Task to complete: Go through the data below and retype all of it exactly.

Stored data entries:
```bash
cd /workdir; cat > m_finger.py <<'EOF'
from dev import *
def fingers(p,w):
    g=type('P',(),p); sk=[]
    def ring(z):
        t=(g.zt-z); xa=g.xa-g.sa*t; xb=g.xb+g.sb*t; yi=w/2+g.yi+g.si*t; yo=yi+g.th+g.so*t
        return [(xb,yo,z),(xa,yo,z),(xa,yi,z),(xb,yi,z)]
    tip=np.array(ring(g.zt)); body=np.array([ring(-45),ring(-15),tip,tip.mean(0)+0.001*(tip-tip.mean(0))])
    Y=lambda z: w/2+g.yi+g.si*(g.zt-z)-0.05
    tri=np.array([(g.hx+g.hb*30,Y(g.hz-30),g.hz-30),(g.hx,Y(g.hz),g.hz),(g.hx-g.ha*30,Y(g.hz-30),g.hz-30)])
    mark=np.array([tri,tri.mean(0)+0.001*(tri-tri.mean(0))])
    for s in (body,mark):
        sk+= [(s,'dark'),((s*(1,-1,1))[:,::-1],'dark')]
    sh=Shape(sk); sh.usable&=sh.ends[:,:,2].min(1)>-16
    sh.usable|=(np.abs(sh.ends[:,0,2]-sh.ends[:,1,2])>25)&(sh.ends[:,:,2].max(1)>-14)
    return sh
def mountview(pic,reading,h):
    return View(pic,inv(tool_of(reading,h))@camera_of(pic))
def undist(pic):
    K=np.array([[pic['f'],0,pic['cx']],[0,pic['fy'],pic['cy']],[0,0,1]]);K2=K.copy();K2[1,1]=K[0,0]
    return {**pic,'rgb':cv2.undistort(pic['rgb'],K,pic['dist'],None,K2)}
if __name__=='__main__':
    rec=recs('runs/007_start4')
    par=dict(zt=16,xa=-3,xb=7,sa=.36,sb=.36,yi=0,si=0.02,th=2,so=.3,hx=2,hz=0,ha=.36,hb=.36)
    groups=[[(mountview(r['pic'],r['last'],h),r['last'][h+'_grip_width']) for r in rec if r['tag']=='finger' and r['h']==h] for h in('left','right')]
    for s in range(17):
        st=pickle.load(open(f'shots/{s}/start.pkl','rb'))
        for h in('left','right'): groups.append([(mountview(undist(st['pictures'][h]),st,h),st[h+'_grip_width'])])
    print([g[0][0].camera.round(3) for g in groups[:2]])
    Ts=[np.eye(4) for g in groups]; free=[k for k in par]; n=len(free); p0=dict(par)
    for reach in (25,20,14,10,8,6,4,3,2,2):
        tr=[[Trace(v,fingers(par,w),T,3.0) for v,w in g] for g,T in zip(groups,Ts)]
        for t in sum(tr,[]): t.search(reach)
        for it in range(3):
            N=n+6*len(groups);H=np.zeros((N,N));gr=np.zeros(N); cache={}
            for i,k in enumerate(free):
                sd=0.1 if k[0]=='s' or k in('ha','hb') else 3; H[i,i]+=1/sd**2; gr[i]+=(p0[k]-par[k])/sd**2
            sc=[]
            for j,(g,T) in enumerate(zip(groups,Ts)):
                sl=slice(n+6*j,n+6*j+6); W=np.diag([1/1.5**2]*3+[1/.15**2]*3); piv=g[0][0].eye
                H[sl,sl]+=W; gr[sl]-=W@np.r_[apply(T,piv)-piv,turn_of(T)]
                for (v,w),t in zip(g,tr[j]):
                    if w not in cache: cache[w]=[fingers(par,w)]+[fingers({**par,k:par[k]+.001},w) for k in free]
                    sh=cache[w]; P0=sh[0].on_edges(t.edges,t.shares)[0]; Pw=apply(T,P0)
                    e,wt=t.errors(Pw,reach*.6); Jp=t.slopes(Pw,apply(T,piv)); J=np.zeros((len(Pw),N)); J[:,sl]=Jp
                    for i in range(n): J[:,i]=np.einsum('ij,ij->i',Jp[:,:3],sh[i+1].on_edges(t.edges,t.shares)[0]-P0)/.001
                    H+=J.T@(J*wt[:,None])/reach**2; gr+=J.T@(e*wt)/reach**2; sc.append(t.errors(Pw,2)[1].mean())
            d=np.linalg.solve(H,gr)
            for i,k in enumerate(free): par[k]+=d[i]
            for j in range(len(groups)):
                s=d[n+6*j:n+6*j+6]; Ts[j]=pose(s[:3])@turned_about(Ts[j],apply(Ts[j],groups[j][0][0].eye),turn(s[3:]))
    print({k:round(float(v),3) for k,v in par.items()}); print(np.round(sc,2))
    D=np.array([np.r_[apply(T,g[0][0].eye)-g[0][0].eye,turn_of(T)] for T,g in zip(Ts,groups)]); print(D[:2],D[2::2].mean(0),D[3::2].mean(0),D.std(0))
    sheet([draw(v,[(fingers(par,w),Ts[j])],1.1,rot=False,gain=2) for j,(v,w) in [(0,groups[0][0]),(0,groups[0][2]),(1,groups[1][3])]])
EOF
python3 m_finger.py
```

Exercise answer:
```bash
cd /workdir; cat > m_finger.py <<'EOF'
from dev import *
def fingers(p,w):
    g=type('P',(),p); sk=[]
    def ring(z):
        t=(g.zt-z); xa=g.xa-g.sa*t; xb=g.xb+g.sb*t; yi=w/2+g.yi+g.si*t; yo=yi+g.th+g.so*t
        return [(xb,yo,z),(xa,yo,z),(xa,yi,z),(xb,yi,z)]
    tip=np.array(ring(g.zt)); body=np.array([ring(-45),ring(-15),tip,tip.mean(0)+0.001*(tip-tip.mean(0))])
    Y=lambda z: w/2+g.yi+g.si*(g.zt-z)-0.05
    tri=np.array([(g.hx+g.hb*30,Y(g.hz-30),g.hz-30),(g.hx,Y(g.hz),g.hz),(g.hx-g.ha*30,Y(g.hz-30),g.hz-30)])
    mark=np.array([tri,tri.mean(0)+0.001*(tri-tri.mean(0))])
    for s in (body,mark):
        sk+= [(s,'dark'),((s*(1,-1,1))[:,::-1],'dark')]
    sh=Shape(sk); sh.usable&=sh.ends[:,:,2].min(1)>-16
    sh.usable|=(np.abs(sh.ends[:,0,2]-sh.ends[:,1,2])>25)&(sh.ends[:,:,2].max(1)>-14)
    return sh
def mountview(pic,reading,h):
    return View(pic,inv(tool_of(reading,h))@camera_of(pic))
def undist(pic):
    K=np.array([[pic['f'],0,pic['cx']],[0,pic['fy'],pic['cy']],[0,0,1]]);K2=K.copy();K2[1,1]=K[0,0]
    return {**pic,'rgb':cv2.undistort(pic['rgb'],K,pic['dist'],None,K2)}
if __name__=='__main__':
    rec=recs('runs/007_start4')
    par=dict(zt=16,xa=-3,xb=7,sa=.36,sb=.36,yi=0,si=0.02,th=2,so=.3,hx=2,hz=0,ha=.36,hb=.36)
    groups=[[(mountview(r['pic'],r['last'],h),r['last'][h+'_grip_width']) for r in rec if r['tag']=='finger' and r['h']==h] for h in('left','right')]
    for s in range(17):
        st=pickle.load(open(f'shots/{s}/start.pkl','rb'))
        for h in('left','right'): groups.append([(mountview(undist(st['pictures'][h]),st,h),st[h+'_grip_width'])])
    print([g[0][0].camera.round(3) for g in groups[:2]])
    Ts=[np.eye(4) for g in groups]; free=[k for k in par]; n=len(free); p0=dict(par)
    for reach in (25,20,14,10,8,6,4,3,2,2):
        tr=[[Trace(v,fingers(par,w),T,3.0) for v,w in g] for g,T in zip(groups,Ts)]
        for t in sum(tr,[]): t.search(reach)
        for it in range(3):
            N=n+6*len(groups);H=np.zeros((N,N));gr=np.zeros(N); cache={}
            for i,k in enumerate(free):
                sd=0.1 if k[0]=='s' or k in('ha','hb') else 3; H[i,i]+=1/sd**2; gr[i]+=(p0[k]-par[k])/sd**2
            sc=[]
            for j,(g,T) in enumerate(zip(groups,Ts)):
                sl=slice(n+6*j,n+6*j+6); W=np.diag([1/1.5**2]*3+[1/.15**2]*3); piv=g[0][0].eye
                H[sl,sl]+=W; gr[sl]-=W@np.r_[apply(T,piv)-piv,turn_of(T)]
                for (v,w),t in zip(g,tr[j]):
                    if w not in cache: cache[w]=[fingers(par,w)]+[fingers({**par,k:par[k]+.001},w) for k in free]
                    sh=cache[w]; P0=sh[0].on_edges(t.edges,t.shares)[0]; Pw=apply(T,P0)
                    e,wt=t.errors(Pw,reach*.6); Jp=t.slopes(Pw,apply(T,piv)); J=np.zeros((len(Pw),N)); J[:,sl]=Jp
                    for i in range(n): J[:,i]=np.einsum('ij,ij->i',Jp[:,:3],sh[i+1].on_edges(t.edges,t.shares)[0]-P0)/.001
                    H+=J.T@(J*wt[:,None])/reach**2; gr+=J.T@(e*wt)/reach**2; sc.append(t.errors(Pw,2)[1].mean())
            d=np.linalg.solve(H,gr)
            for i,k in enumerate(free): par[k]+=d[i]
            for j in range(len(groups)):
                s=d[n+6*j:n+6*j+6]; Ts[j]=pose(s[:3])@turned_about(Ts[j],apply(Ts[j],groups[j][0][0].eye),turn(s[3:]))
    print({k:round(float(v),3) for k,v in par.items()}); print(np.round(sc,2))
    D=np.array([np.r_[apply(T,g[0][0].eye)-g[0][0].eye,turn_of(T)] for T,g in zip(Ts,groups)]); print(D[:2],D[2::2].mean(0),D[3::2].mean(0),D.std(0))
    sheet([draw(v,[(fingers(par,w),Ts[j])],1.1,rot=False,gain=2) for j,(v,w) in [(0,groups[0][0]),(0,groups[0][2]),(1,groups[1][3])]])
EOF
python3 m_finger.py
```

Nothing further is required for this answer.